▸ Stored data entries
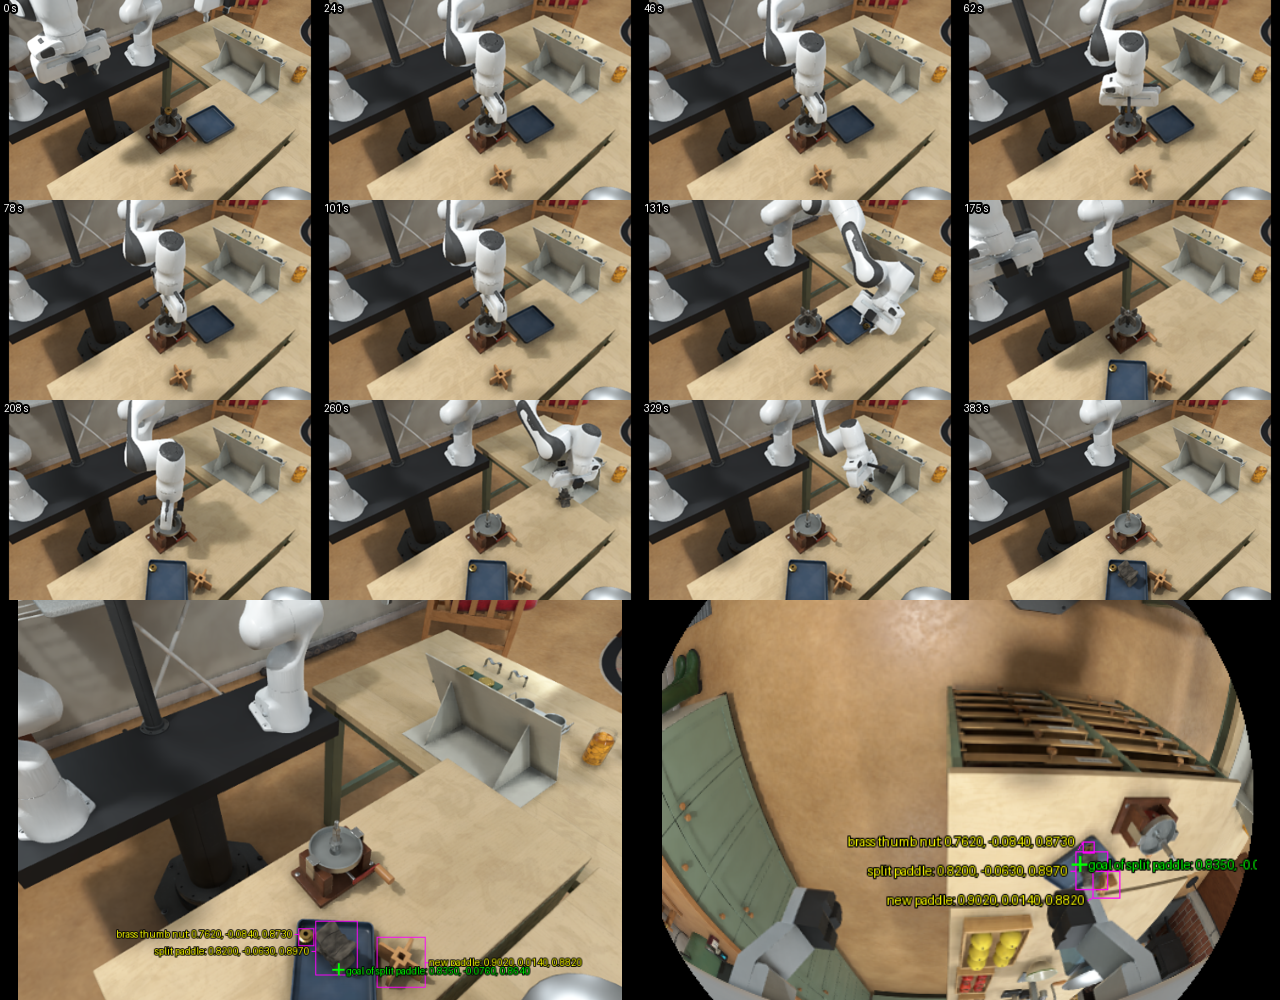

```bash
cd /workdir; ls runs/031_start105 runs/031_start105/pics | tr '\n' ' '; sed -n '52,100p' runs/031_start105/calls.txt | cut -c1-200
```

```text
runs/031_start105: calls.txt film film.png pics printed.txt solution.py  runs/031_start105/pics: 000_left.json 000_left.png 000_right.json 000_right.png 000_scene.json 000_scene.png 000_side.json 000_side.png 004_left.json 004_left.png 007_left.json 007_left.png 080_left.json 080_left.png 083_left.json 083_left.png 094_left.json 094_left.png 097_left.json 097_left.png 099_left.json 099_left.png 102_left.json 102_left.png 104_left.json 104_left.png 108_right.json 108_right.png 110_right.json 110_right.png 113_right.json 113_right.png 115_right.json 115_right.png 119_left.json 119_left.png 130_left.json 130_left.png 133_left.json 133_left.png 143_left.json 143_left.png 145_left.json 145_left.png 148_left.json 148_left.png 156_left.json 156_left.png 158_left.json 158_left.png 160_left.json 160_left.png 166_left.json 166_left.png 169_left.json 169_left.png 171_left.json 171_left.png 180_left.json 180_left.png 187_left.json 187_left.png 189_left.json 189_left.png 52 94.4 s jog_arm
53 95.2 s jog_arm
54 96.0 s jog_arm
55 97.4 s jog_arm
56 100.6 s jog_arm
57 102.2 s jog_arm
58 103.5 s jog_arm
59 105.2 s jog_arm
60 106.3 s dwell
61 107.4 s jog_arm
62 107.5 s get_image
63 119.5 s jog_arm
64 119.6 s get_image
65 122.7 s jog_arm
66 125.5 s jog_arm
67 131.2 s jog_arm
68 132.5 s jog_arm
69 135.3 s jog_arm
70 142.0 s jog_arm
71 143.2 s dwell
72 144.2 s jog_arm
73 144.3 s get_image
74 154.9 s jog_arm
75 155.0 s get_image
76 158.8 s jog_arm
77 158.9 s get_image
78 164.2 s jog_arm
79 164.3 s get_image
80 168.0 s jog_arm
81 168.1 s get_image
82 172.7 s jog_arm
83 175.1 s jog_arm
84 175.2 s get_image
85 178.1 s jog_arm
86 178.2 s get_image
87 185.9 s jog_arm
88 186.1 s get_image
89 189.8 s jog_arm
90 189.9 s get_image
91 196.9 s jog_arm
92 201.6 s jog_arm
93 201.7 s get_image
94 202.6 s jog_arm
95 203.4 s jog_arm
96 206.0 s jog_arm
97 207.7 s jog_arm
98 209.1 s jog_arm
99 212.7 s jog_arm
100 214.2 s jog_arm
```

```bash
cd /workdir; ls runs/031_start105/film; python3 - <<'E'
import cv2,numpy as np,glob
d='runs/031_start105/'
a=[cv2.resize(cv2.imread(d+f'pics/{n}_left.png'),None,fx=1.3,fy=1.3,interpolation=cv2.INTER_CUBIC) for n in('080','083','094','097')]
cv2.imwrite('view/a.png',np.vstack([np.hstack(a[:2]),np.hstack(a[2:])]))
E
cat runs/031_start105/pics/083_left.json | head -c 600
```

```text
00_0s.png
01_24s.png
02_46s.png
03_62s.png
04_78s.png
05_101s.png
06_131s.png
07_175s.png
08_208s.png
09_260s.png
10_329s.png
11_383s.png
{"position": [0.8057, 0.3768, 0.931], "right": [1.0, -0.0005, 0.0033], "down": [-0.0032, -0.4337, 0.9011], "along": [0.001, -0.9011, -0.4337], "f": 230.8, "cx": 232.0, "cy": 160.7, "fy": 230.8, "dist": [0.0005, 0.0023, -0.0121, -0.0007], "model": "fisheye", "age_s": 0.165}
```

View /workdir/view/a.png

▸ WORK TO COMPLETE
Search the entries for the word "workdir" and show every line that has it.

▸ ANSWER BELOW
cd /workdir; ls runs/031_start105 runs/031_start105/pics | tr '\n' ' '; sed -n '52,100p' runs/031_start105/calls.txt | cut -c1-200
cd /workdir; ls runs/031_start105/film; python3 - <<'E'
View /workdir/view/a.png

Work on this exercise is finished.